“Hey, stop acting like that’s not possibly true. You’re not what that asshole said you were. He does not get to define you. Okay?”
I didn’t miss the way her eyes teared up at my words, and she inhaled a stiff breath to keep those tears at bay, shoving her head back into my chest. “Stupid football players. I hate them. All of them. Never, ever again.”
My throat ached against my next attempted swallow. How the hell am I going to break it to her now?
“I’m so sorry I said something that triggered that asshole’s words in your memory,” I whispered, rubbing her back and pushing what would be future Makoa’s problems out of my head for now. “I meant what I said. I do have a good time with you, but I promise you, it has nothing to do with the sex.”
She peered up at me then.
“Okay,” I conceded. “You are a goddess in bed. Or rather, in the kitchen,” I added with a smirk. “But that’s just an added bonus.”
Belle chuckled, and finally, she relaxed into me, her hands wrapping around my waist as she laid her head on my chest.
“I have a good time with you, too,” she said softly, and I felt her swallow against my sternum. “And if I’m being honest, it petrifies me.”
“Why?”
She laughed a little, pulling back so she could look me in the eyes. “I accepted the role Nathan gave me a long time ago, Makoa. And ever since then, I’ve had a three-date rule.”
I cocked a brow.
“Not the same was what I imagine your three-date rule is,” she clarified. “With mine, I don’t see a guy past the third date. That way, I never risk getting caught up again. I never have to worry about falling for someone and thinking he’s the one, only to be told I was never even in the running for his heart.”
I closed my eyes, shaking my head and vowing to find this Nathan motherfucker and break his teeth.
“So, was this you adhering to your rule?” I asked.
When I opened my eyes, she was staring right through me. “It was me trying to.”
The fear in her eyes killed me, because I knew it like it was my own soul. And I also knew, right then and there, that I had a new plan.
Make her fall in love with me.
Make her fall in love with me and then tell her about football. Because if I told her now, I’d lose her before I ever had the chance to have her at all.
But if we stayed on this course, if I got her to open up to me, to let me in, to lean into the possibility of what we could be together the way I was right now?
That would be it.
She wouldn’t give a damn that I was a football player, not after I proved her wrong. Not after I put this shit rocket Nathan to shame.

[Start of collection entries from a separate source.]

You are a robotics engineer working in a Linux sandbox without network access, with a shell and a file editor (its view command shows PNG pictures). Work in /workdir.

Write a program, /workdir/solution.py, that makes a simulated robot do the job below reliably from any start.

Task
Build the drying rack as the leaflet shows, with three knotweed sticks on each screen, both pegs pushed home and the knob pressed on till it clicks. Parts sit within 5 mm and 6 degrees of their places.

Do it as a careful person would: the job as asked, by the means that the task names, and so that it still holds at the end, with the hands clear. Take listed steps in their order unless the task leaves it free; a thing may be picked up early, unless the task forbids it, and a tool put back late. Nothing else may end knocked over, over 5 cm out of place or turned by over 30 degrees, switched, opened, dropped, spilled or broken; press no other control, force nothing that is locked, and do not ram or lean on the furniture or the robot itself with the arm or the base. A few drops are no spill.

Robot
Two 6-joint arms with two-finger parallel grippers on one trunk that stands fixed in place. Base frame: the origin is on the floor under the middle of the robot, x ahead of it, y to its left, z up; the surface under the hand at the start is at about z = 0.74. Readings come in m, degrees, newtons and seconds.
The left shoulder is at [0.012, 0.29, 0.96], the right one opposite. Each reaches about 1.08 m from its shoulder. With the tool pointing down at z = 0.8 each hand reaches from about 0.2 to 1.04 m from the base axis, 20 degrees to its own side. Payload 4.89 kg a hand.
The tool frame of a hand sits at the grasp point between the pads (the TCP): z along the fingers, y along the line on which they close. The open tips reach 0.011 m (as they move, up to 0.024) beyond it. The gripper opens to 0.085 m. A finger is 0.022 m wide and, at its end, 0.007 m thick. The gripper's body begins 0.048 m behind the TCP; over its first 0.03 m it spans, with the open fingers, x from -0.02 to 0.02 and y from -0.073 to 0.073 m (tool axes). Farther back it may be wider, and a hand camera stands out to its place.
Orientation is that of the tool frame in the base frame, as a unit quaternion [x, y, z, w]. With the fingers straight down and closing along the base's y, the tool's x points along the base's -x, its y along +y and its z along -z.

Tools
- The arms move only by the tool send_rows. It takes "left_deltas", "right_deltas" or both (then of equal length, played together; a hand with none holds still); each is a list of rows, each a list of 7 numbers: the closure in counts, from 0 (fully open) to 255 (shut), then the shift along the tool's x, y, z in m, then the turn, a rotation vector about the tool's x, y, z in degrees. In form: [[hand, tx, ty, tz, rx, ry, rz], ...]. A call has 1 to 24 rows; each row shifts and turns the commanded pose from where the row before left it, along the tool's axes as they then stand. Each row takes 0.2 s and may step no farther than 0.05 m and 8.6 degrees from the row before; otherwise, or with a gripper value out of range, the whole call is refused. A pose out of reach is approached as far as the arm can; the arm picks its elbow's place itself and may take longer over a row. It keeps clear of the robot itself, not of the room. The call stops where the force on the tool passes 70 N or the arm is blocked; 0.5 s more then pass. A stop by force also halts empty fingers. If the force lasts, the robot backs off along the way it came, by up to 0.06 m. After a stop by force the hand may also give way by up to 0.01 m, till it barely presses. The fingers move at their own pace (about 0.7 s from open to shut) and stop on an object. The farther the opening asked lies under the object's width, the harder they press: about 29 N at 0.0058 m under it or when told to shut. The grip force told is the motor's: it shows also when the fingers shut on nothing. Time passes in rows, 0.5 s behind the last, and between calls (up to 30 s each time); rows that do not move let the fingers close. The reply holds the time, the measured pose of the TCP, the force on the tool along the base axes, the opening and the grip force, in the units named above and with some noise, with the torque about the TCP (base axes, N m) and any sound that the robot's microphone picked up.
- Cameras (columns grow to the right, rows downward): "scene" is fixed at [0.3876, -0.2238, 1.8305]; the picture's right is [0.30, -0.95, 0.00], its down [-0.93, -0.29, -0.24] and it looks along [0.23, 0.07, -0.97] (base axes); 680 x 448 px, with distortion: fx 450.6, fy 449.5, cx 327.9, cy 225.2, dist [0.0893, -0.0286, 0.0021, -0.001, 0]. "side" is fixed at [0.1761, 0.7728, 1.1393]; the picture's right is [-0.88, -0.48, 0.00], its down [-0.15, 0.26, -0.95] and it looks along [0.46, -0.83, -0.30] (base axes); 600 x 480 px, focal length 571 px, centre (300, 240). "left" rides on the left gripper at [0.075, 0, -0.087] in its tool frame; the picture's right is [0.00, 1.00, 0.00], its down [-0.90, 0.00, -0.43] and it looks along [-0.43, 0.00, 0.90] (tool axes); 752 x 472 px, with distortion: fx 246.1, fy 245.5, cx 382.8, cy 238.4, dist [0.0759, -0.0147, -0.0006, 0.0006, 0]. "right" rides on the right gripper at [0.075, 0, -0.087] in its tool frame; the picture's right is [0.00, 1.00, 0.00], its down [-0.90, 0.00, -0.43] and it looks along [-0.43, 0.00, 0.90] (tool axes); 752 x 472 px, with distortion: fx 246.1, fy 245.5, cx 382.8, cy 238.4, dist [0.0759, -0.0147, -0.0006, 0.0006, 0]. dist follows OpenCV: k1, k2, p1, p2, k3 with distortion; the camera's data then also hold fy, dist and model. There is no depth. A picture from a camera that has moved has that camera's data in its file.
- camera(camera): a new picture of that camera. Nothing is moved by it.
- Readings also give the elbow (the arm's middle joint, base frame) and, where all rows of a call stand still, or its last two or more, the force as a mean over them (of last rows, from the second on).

Worst-case scenario, if I did lose her in the end… at least I could say I tried. At least I could say I gave it everything I could. It would kill me to lose her, that much I knew after just a week without her.
But she was worth that risk.
I thumbed her chin, letting out a long breath before I said, “Hey, have I given you a reason not to trust me?”
She shook her head, and I ignored the pit in my stomach that reminded me I was lying to her. But that was a mountain I could climb another time. A mountain I would climb, when the time was right.
Right now, I needed her to see that she could trust me. And even if I wasn’t being honest about football, there wasn’t a lie near my lips when it came to what I was feeling for her.
“Let’s make a deal. Okay?”
“I’m listening.”
“You break your three-date rule for me. Give me a chance. Don’t judge who I am based on who you’ve dated in the past.”
“And what do I get out of this?”
I shrugged. “Maybe a few dates. Maybe a few months or years of happiness. Maybe a lifetime. No one ever knows,” I said, wrapping my arms around her. “But there is one thing I know for sure.”
“And what’s that?”
“I want to find out. And whatever the risk is, you’re worth it.”
Belle smiled, blowing out a breath as she laced her arms around my neck. “You’re so cheesy sometimes that I swear you walked right out of a rom-com.”
“I watched enough as a kid that I might as well have.”
She laughed. “Ah, that’s right. Four sisters.”
“Name any rom-com from the 90s or 2000s and I bet you a hundred dollars I can quote at least ten lines.”
Belle smiled again, but the smile leveled out when she pressed up onto her toes. Her lips found mine, steady and sure, warm and relieved as she melted into the kiss.
“So, we’re going to jump?” she asked, pressing her forehead to mine.
I nodded, brushing a fallen strand of hair behind her ears. “I think we’re already in the free fall, Ms. Monroe.”
Her eyes found mine.
“I really hope this parachute works.”
And I kissed her again, with my own heart wishing the same.
Belle
When I was a little girl, I was obsessed with my bedroom.
While my friends all wanted to ride their bikes or play with dolls, I saved up every penny I made from doing chores to buy a new comforter for my bed, or a throw pillow for my floor, or a swing chair, or curtains, or a frame for a photograph I begged my mom to have printed for me.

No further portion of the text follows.